Orateur
Description
The particle spectrometer VElocity foR Direct particle Identification (VERDI) allows measurements of fission fragment (FF) mass distributions with a resolution from 1 to 2 mass units, by means of the detection of two fragment velocities and two fragment energies. VERDI consists of two arms with up to 32 Passivated Implanted Planar Silicon (PIPS) detectors and a Micro Channel plate (MCP) each. The MCPs provide the start signal used to trigger the time-of-flight (ToF) measurement, and the Si detectors are used both for energy detection and for providing the stop signal. The main challenge to achieving accurate fragment velocities is the so-called plasma delay time (PDT) phenomena in the PIPS detectors.
In this talk, we will first present the results of a dedicated experimental campaign at the LOHENGRIN fragment-recoil spectrometer, designed to determine the PDT characteristics of PIPS detectors. The PDT effect was systematically investigated as a function of mass and energy, using a dedicated time-of-flight setup. In addition, the pulse height defect (PHD) was determined, simultaneously. The studies were conducted for five PIPS detectors, with kinetic energies and mass numbers ranging from 20 to 110 MeV and 85 to 149, respectively. Using digital signal processing, an excellent timing resolution was achieved, reaching as low as 60 ps (one $\sigma$) for the heavy ions. We will present the complete set of PDT and PHD data for all detectors used in the experiment campaign, and we will discuss the mass- and energy-dependent trends of the PDT and PHD. Furthermore, the inter-detector comparison of the PDT and PHD data will be presented. We will conclude on the plasma delay studies by presenting the newly developed two-dimensional parameterisation of the PDT.
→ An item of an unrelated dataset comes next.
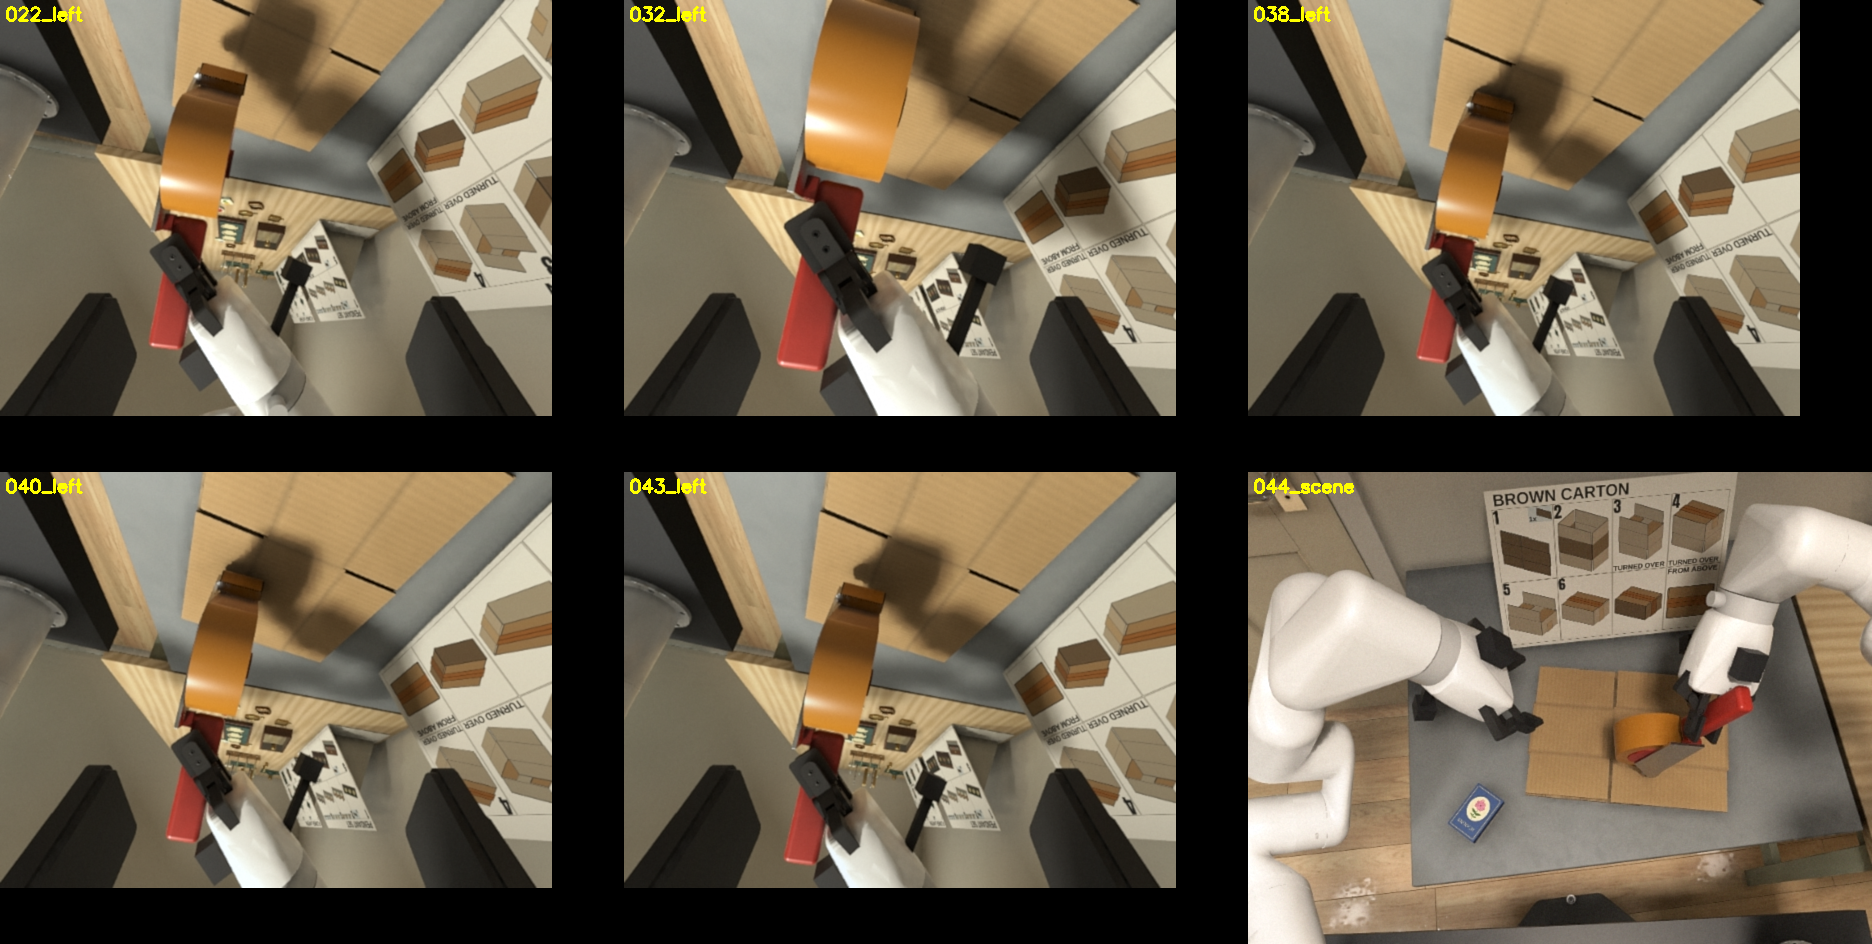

In the second part of the talk, we will shed light on the recent progress of the spectrometer at JRC Geel. The challenges and achievements in the re-operation and upgrade of VERDI will be highlighted. This includes the characterization of the performance of the PIPS detectors mounted on a new flange employing new pre-amplifiers. Moreover, we will present the upgrade of both MCPs of VERDI, including the installation of a new position-sensitive MCP. The results of the position-sensitivity analysis and the optimal operation of the MCP will be discussed. Another aspect is the use of a new DAQ framework, called Acquisition and Broadcast of Collected Data (ABCD). ABCD has been coupled to new digitizer cards with superior sampling frequency and number of bits, to assure optimal energy and TOF resolutions. All these successful developments facilitate new fission experiments with VERDI, that will be performed in 2024.